I conclude with those very essential messages I mentioned earlier, from last year, I mean last last year (2009!) from Glenn Greenwald (link) and Matt Taibbi, David Sirota. What they pinpoint is the triangulation at the heart and soul of the Democratic party, now with Obama in charge.
A stellar nugget that barely gets said is the part about extending the safety net for the poor while letting the rich get whatever they want ... while the middle class gets shafted. Well, isnt that what we have, isnt that what we keep getting? The whole party is in their grip, the progressive caucus's weak protestations to the side, as they are just that... a sideshow. In the end they yield nothing... or they yield to the establishment powers, so their yield is nothing...
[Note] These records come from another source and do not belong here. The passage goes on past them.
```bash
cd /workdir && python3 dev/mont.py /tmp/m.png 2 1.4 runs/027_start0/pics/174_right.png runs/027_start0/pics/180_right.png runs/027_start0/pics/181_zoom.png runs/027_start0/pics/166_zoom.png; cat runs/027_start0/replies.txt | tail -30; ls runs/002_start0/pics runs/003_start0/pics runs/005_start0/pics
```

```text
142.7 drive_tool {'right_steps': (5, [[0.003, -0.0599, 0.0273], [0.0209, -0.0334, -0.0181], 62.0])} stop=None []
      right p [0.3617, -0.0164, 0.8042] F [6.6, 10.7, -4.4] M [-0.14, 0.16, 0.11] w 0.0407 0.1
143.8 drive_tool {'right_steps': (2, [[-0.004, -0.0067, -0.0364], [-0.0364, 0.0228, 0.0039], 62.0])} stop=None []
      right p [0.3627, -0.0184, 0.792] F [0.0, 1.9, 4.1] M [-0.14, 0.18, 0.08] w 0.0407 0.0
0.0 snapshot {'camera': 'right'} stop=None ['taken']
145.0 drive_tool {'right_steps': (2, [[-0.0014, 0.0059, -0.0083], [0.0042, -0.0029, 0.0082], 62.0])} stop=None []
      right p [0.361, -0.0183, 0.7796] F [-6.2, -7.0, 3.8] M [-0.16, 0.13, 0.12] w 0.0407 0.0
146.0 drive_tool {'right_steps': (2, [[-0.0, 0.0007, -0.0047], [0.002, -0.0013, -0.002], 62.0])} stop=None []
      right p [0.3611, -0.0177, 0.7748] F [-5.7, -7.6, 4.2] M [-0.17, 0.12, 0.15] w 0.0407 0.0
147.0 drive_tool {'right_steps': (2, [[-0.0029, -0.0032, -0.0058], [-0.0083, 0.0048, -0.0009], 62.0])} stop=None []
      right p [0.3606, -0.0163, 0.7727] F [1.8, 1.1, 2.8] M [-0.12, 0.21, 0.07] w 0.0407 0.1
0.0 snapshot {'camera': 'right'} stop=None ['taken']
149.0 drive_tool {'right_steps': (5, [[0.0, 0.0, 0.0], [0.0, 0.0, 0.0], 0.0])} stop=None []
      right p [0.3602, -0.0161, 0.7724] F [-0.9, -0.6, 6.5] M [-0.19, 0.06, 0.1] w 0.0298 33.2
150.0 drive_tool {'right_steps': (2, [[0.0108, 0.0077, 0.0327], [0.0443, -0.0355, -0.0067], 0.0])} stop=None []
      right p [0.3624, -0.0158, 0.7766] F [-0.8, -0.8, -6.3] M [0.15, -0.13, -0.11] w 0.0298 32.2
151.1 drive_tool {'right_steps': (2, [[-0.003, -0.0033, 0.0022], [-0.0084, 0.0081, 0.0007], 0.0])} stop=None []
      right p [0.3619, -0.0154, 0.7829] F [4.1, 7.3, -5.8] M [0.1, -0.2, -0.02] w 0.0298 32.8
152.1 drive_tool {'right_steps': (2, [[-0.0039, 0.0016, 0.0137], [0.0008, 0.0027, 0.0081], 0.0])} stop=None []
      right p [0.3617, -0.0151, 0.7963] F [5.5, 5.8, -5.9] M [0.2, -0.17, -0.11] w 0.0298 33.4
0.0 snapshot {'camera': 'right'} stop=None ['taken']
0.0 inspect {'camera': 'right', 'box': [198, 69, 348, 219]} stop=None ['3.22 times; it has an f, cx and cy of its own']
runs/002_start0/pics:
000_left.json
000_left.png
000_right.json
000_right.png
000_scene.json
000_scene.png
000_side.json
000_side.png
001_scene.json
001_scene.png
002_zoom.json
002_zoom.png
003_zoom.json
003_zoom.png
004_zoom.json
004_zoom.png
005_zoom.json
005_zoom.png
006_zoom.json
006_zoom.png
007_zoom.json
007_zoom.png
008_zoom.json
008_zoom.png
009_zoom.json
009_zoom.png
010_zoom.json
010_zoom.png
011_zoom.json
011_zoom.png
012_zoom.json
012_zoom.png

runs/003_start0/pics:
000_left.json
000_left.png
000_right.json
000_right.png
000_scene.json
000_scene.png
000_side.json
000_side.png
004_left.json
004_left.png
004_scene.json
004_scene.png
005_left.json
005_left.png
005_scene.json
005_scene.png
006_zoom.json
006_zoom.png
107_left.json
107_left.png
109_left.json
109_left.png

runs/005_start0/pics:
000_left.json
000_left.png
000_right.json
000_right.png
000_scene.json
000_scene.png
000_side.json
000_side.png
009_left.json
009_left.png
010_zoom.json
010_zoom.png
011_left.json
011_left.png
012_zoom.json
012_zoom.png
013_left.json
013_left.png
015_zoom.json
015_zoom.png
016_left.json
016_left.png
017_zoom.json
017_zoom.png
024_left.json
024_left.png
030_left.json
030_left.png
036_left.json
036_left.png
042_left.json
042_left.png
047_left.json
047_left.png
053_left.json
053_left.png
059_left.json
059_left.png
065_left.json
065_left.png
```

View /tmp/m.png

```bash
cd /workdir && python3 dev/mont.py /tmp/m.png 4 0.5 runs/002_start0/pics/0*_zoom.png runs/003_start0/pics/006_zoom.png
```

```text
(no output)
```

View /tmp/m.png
Here's from Taibbi's infamous Rolling Stone piece: Obama's Big Sellout I had to search a bit to find it in its entirety. Rolling Stone has disappeared all but a summary.
The "money quotes" or what we got with Obama:
Taken together, the rash of appointments with ties to Bob Rubin may well represent the most sweeping influence by a single Wall Street insider in the history of government. “Rather than having a team of rivals, they’ve got a team of Rubins,” says Steven Clemons, director of the American Strategy Program at the New America Foundation. “You see that in policy choices that have resuscitated — but not reformed — Wall Street.”
While Rubin’s allies and acolytes got all the important jobs in the Obama administration, the academics and progressives got banished to semi-meaningless, even comical roles. [... ]
The significance of all of these appointments isn’t that the Wall Street types are now in a position to provide direct favors to their former employers. It’s that, with one or two exceptions, they collectively offer a microcosm of what the Democratic Party has come to stand for in the 21st century. Virtually all of the Rubinites brought in to manage the economy under Obama share the same fundamental political philosophy carefully articulated for years by the Hamilton Project: Expand the safety net to protect the poor, but let Wall Street do whatever it wants. “Bob Rubin, these guys, they’re classic limousine liberals,” says David Sirota, a former Democratic strategist. “These are basically people who have made shitloads of money in the speculative economy, but they want to call themselves good Democrats because they’re willing to give a little more to the poor. That’s the model for this Democratic Party: Let the rich do their thing, but give a fraction more to everyone else.”
This is our reality under Obama, who cautiously follows the playbook. So it was in 2008 and 2009 and 2010. Now, on the brink of a new year, 2011, will we see the same stasis from the progressive wing of a bird that dont fly... or will we see change?
If your New Year's wish, progressives, is to make change, not just HOPE for it, you had best come to grips with the realization that your wish for serious change will not be granted by Obama or his Democratic party, as it stands, as we have let it stand. If you are serious about change in our political system, you will have to make it. And that means there's some breaking to do. Otherwise, there is no "new" year, only a new number.
So, Happy 2011, everyone! Do with it as you will.